There is currently no indication for administering IFN-α as post-exposure prophylaxis in the absence of documented HCV transmission.


Perspective of new and emerging treatments

The protease inhibitors, TVR and BOC, have changed but not transformed the management of chronic HCV infection. They are licensed only for genotype 1 infection, and the outcome of triple therapy remains dependent on the use of IFN and on the sensitivity of the patient and the virus to treatment with IFN and ribavirin. Thus, the largest impact has been on treatment of previously untreated HCV genotype 1 patients and on treatment of those HCV genotype 1 patients who relapsed after prior treatment with PegIFN/RBV. Side-effects of triple therapy are significant, particularly in patients with cirrhosis. Response rates to triple therapy for patients with prior partial and null response to PegIFN/RBV remain disappointing, particularly for those with cirrhosis, and despite longer duration of therapy.

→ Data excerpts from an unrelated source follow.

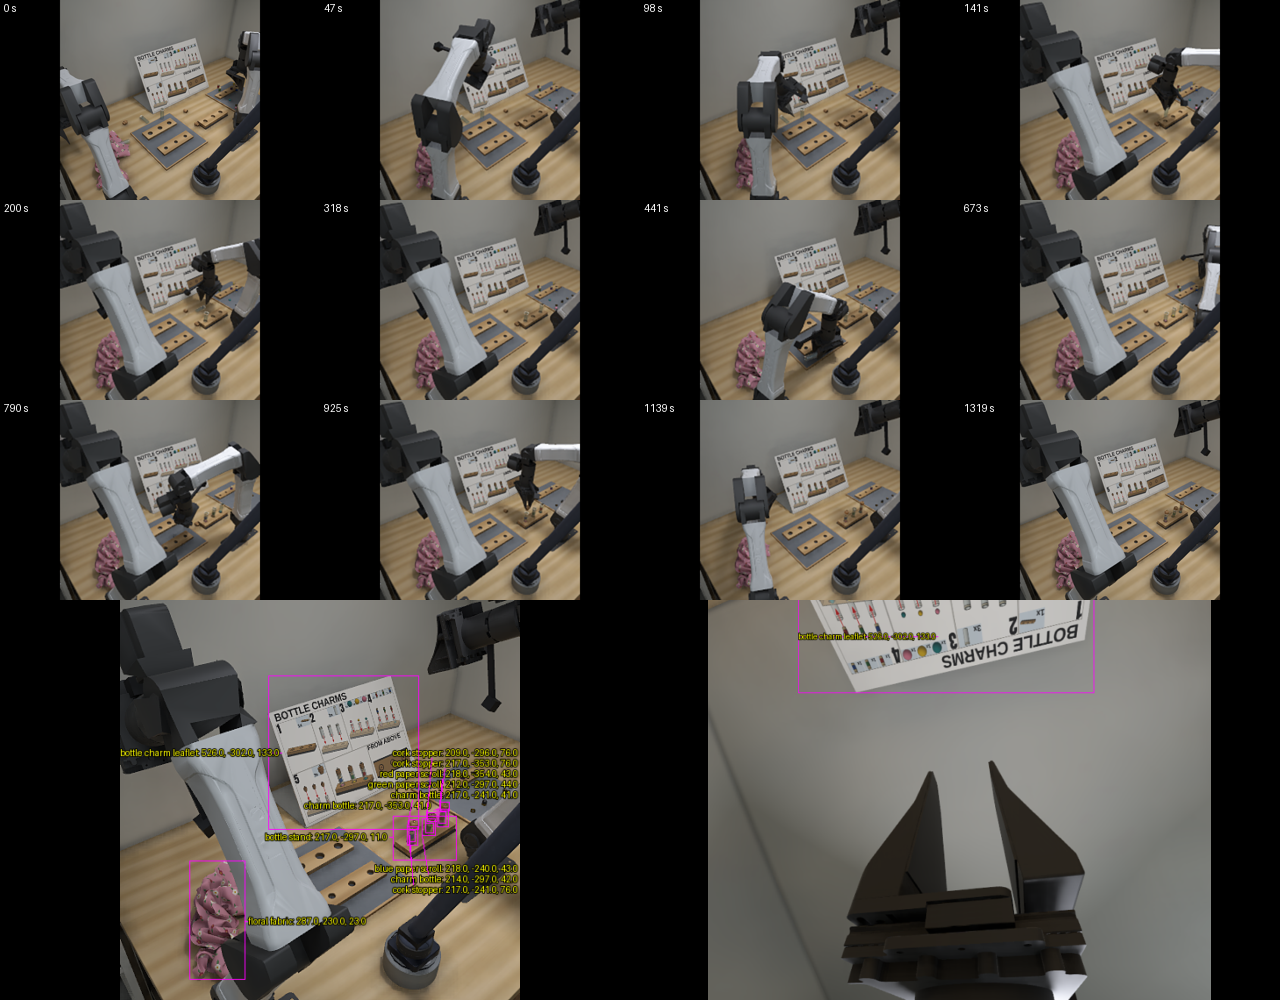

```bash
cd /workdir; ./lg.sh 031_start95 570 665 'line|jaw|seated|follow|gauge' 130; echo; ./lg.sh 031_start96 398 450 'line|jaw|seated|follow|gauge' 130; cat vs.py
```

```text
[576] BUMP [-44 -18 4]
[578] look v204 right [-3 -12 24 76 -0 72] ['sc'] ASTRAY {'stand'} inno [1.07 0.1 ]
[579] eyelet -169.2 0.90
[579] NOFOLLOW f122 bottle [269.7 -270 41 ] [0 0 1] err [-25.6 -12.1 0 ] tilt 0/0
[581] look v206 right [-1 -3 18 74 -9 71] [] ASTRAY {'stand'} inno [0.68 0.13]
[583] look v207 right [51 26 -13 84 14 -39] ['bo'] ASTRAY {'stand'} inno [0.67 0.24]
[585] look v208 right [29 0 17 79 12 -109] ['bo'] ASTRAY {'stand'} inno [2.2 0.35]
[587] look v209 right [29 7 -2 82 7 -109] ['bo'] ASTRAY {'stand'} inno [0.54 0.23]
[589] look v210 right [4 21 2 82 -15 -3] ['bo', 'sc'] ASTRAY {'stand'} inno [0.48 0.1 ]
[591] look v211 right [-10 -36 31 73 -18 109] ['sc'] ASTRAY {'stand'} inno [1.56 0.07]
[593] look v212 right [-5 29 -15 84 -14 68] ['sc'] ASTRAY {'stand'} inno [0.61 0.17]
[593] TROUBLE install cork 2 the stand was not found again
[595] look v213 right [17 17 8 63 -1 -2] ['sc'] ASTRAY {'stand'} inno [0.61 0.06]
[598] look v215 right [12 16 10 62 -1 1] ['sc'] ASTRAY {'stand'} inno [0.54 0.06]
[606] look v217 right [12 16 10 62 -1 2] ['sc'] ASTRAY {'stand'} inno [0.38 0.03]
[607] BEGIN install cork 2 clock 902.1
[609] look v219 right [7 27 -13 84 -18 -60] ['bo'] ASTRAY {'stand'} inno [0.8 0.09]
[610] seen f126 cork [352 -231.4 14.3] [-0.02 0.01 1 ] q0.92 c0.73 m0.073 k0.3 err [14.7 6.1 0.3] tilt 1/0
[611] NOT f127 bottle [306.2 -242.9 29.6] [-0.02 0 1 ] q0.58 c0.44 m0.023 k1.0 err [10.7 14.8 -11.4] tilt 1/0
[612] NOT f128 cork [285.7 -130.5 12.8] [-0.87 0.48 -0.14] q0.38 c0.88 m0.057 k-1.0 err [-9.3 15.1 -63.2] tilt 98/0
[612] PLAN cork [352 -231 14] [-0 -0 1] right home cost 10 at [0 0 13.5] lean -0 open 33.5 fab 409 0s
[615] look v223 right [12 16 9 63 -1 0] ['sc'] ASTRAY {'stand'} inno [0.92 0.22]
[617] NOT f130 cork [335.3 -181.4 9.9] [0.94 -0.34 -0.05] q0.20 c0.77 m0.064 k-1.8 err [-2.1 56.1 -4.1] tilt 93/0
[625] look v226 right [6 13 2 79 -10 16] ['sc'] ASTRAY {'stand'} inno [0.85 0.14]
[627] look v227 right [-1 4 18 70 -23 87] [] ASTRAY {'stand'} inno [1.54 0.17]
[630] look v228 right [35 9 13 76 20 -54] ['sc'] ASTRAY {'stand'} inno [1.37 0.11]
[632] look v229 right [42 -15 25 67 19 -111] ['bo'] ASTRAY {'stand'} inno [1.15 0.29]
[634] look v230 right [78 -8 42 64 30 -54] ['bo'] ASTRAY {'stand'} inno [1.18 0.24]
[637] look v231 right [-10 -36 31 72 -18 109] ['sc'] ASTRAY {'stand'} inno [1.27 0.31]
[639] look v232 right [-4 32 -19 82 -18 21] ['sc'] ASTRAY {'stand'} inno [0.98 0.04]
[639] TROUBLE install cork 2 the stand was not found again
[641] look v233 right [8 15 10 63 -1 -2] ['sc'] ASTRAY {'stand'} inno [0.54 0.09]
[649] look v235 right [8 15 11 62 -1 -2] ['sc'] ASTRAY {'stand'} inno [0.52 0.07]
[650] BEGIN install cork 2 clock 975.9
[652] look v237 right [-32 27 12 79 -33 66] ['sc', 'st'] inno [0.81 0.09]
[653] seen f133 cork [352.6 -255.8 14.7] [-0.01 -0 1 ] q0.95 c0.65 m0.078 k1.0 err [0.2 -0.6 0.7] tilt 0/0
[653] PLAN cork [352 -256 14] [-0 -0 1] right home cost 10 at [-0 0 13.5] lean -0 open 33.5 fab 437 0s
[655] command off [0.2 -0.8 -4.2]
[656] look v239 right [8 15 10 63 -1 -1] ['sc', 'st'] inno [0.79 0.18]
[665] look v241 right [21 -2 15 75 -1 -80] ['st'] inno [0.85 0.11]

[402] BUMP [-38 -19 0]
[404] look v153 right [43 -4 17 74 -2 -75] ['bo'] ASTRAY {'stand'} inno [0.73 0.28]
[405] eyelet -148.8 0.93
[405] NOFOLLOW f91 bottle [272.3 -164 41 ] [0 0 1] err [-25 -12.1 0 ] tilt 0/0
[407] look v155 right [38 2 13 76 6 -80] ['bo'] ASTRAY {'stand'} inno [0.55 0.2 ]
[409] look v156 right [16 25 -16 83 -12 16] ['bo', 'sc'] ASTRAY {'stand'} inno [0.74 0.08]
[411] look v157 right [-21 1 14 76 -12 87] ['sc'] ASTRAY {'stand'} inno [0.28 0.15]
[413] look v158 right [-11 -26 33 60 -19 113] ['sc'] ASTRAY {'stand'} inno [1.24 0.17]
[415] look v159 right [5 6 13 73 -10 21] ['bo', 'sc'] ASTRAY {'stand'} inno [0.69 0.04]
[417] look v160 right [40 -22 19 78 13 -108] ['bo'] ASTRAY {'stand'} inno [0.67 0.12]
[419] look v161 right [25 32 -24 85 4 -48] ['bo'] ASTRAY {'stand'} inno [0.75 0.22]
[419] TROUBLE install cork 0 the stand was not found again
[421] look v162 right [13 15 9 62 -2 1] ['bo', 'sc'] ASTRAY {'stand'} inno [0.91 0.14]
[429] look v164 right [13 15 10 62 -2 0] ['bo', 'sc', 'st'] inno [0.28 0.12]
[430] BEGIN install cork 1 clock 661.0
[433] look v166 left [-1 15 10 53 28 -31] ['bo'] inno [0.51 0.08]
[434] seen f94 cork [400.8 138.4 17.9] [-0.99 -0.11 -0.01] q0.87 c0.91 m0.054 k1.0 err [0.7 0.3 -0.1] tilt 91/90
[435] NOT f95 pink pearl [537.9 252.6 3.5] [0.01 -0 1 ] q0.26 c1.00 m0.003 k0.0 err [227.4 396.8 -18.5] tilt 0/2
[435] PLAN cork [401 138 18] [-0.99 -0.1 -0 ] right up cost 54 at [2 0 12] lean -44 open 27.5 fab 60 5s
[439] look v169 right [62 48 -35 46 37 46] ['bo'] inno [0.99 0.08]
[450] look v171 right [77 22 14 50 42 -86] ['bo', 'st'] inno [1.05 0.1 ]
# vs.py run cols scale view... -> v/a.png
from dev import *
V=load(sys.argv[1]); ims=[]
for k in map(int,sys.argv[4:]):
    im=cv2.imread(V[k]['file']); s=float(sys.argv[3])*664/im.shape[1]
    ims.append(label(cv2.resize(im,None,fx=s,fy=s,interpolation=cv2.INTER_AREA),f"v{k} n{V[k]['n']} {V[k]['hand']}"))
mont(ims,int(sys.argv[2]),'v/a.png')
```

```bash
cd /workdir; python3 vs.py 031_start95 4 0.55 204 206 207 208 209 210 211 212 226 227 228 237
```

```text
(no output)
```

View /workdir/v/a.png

Meanwhile, we are feasting on the results of trials of DAA drugs and combinations, including IFN-free regimens [25]. SVR rates in excess of 90% for treatment duration of 12 weeks have been reported. Most studies continue to focus on genotype 1 infection, and most exclude cirrhosis. Nevertheless, doctors and patients share optimism that emerging antivirals will treat all genotypes, with cure for the majority and with few side-effects in short duration therapy. Reflecting that optimism, many doctors and patients with all HCV genotypes are choosing to defer, rather than to proceed with dual or triple therapy. An assessment of liver disease stage is probably the main factor that influences that choice. However, the threshold for deferral vs. immediate treatment varies between experts, and is probably shifting in response to the most recent trial results. As a consequence of the shortcomings of dual and triple therapy, and reflecting our optimism about drugs in development, our clinics are swelling with patients who have high but realistic expectations that they will be cured by a painless antiviral regimen, and in the not-too-distant future. Where possible, patients should be encouraged to participate in clinical trials, which are essential for the timely development and licensing of new antiviral drugs and regimens.

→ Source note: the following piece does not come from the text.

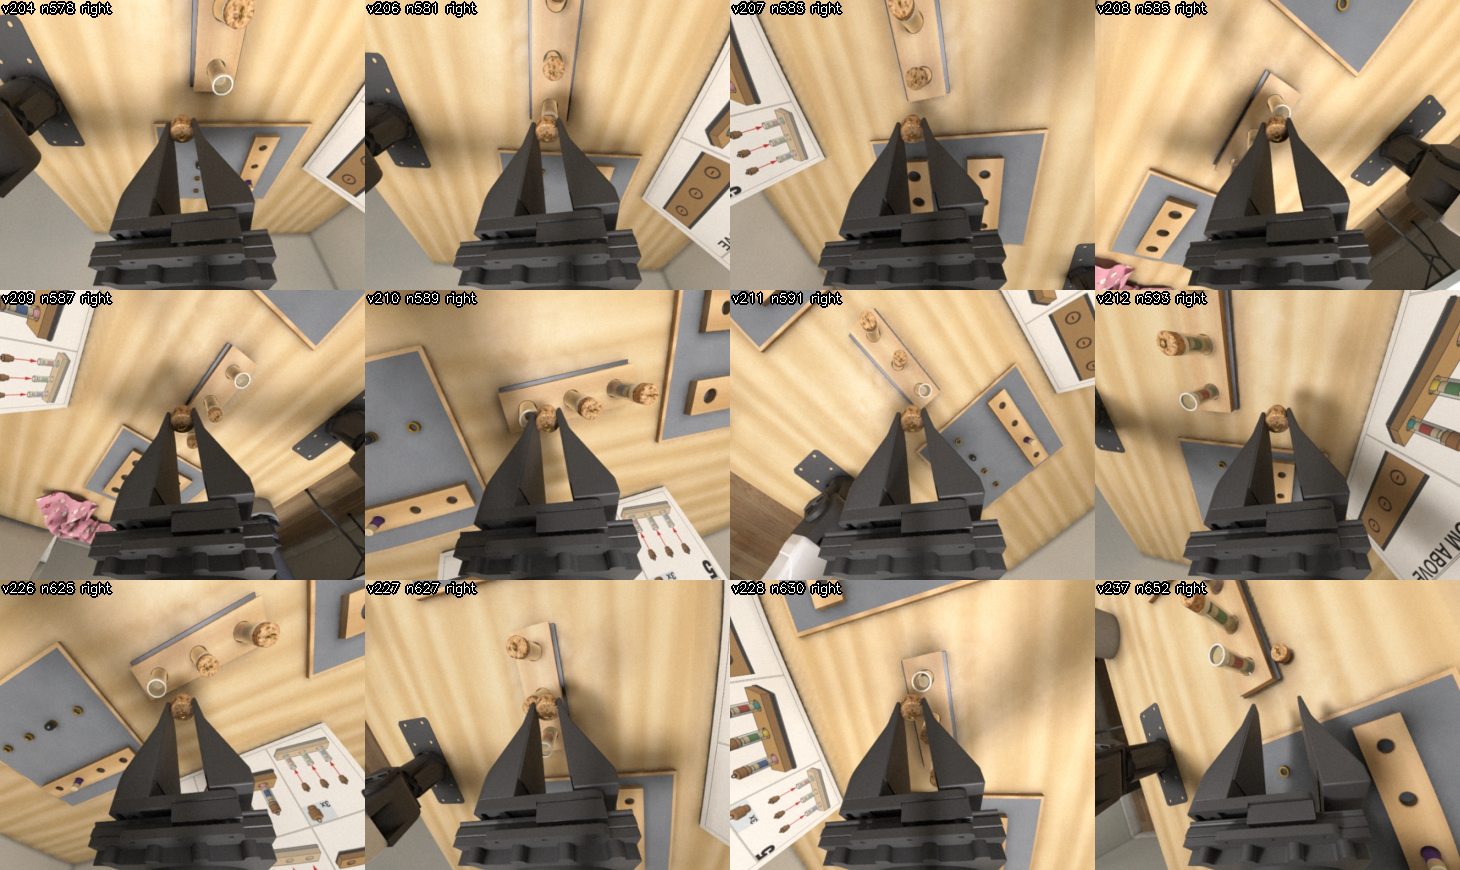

It seems likely that there will be a steady flow of drugs to the market. However, many of these drugs will have had little exposure to the difficult-to-treat groups with cirrhosis, liver failure, renal failure, or HIV co-infection and other forms of immunosuppression. Nor are they likely to have been much exposed to patients with other co-morbidities that demand treatment with a range of drugs that will interact in a variety of ways with the emerging antivirals. We need to be cautious in raising the expectations of these difficult-to-treat patients. We also need to focus on the likely future problems of service provision, an issue not addressed to a significant extent by these guidelines. The accumulation of difficult patients, combined with the “warehousing” of the relatively easy-to-treat patients, followed by the marketing and availability of a range of DAA regimens, will create an enormous practical and logistic challenge. Physicians need to acquire the appropriate expertise, develop an appropriate service for delivery and guarantee adequate and proportionate funding to manage the cohort. Failure to deliver on any of these aspects will limit the enormous capacity that recent and on-going developments in drug development have the potential to deliver.